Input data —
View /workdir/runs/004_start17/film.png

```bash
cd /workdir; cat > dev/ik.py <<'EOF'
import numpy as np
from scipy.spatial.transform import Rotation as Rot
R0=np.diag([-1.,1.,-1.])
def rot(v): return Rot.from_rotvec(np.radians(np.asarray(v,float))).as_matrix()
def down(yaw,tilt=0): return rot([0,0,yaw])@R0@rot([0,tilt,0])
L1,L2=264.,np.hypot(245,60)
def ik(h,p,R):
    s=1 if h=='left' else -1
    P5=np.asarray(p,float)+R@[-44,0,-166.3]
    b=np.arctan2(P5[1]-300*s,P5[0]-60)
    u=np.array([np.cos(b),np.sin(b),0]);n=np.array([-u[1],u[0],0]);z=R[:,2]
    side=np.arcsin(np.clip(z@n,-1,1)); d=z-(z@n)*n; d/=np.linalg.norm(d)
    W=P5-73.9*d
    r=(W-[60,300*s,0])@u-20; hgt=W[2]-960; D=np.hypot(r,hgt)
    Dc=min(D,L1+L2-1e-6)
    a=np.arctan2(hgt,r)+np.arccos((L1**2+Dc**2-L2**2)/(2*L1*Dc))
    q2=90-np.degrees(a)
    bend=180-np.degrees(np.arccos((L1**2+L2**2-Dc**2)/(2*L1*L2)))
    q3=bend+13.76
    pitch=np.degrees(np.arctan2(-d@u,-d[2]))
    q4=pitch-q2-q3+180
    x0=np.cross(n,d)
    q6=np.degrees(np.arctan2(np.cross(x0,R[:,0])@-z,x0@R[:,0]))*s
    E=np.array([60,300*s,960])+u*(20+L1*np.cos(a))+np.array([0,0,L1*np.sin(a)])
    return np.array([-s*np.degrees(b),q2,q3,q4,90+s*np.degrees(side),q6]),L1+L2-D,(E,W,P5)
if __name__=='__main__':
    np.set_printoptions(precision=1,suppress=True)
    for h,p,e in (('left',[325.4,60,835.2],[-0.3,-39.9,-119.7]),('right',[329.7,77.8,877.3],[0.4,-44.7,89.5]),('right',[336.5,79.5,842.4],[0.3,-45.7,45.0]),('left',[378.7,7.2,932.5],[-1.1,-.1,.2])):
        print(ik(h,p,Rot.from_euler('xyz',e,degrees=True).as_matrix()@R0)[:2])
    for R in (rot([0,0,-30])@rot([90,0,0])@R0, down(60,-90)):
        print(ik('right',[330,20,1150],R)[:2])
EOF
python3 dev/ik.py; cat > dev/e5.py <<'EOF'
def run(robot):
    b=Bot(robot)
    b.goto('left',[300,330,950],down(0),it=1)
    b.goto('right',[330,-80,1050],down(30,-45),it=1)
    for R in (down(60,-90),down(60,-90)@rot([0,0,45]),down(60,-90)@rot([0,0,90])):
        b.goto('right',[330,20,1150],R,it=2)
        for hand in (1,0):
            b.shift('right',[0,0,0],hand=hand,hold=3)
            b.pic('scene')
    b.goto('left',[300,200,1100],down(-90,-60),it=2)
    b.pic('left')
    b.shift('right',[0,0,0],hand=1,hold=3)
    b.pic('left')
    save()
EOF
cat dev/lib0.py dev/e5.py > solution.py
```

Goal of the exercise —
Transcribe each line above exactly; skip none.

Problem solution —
View /workdir/runs/004_start17/film.png

```bash
cd /workdir; cat > dev/ik.py <<'EOF'
import numpy as np
from scipy.spatial.transform import Rotation as Rot
R0=np.diag([-1.,1.,-1.])
def rot(v): return Rot.from_rotvec(np.radians(np.asarray(v,float))).as_matrix()
def down(yaw,tilt=0): return rot([0,0,yaw])@R0@rot([0,tilt,0])
L1,L2=264.,np.hypot(245,60)
def ik(h,p,R):
    s=1 if h=='left' else -1
    P5=np.asarray(p,float)+R@[-44,0,-166.3]
    b=np.arctan2(P5[1]-300*s,P5[0]-60)
    u=np.array([np.cos(b),np.sin(b),0]);n=np.array([-u[1],u[0],0]);z=R[:,2]
    side=np.arcsin(np.clip(z@n,-1,1)); d=z-(z@n)*n; d/=np.linalg.norm(d)
    W=P5-73.9*d
    r=(W-[60,300*s,0])@u-20; hgt=W[2]-960; D=np.hypot(r,hgt)
    Dc=min(D,L1+L2-1e-6)
    a=np.arctan2(hgt,r)+np.arccos((L1**2+Dc**2-L2**2)/(2*L1*Dc))
    q2=90-np.degrees(a)
    bend=180-np.degrees(np.arccos((L1**2+L2**2-Dc**2)/(2*L1*L2)))
    q3=bend+13.76
    pitch=np.degrees(np.arctan2(-d@u,-d[2]))
    q4=pitch-q2-q3+180
    x0=np.cross(n,d)
    q6=np.degrees(np.arctan2(np.cross(x0,R[:,0])@-z,x0@R[:,0]))*s
    E=np.array([60,300*s,960])+u*(20+L1*np.cos(a))+np.array([0,0,L1*np.sin(a)])
    return np.array([-s*np.degrees(b),q2,q3,q4,90+s*np.degrees(side),q6]),L1+L2-D,(E,W,P5)
if __name__=='__main__':
    np.set_printoptions(precision=1,suppress=True)
    for h,p,e in (('left',[325.4,60,835.2],[-0.3,-39.9,-119.7]),('right',[329.7,77.8,877.3],[0.4,-44.7,89.5]),('right',[336.5,79.5,842.4],[0.3,-45.7,45.0]),('left',[378.7,7.2,932.5],[-1.1,-.1,.2])):
        print(ik(h,p,Rot.from_euler('xyz',e,degrees=True).as_matrix()@R0)[:2])
    for R in (rot([0,0,-30])@rot([90,0,0])@R0, down(60,-90)):
        print(ik('right',[330,20,1150],R)[:2])
EOF
python3 dev/ik.py; cat > dev/e5.py <<'EOF'
def run(robot):
    b=Bot(robot)
    b.goto('left',[300,330,950],down(0),it=1)
    b.goto('right',[330,-80,1050],down(30,-45),it=1)
    for R in (down(60,-90),down(60,-90)@rot([0,0,45]),down(60,-90)@rot([0,0,90])):
        b.goto('right',[330,20,1150],R,it=2)
        for hand in (1,0):
            b.shift('right',[0,0,0],hand=hand,hold=3)
            b.pic('scene')
    b.goto('left',[300,200,1100],down(-90,-60),it=2)
    b.pic('left')
    b.shift('right',[0,0,0],hand=1,hold=3)
    b.pic('left')
    save()
EOF
cat dev/lib0.py dev/e5.py > solution.py
```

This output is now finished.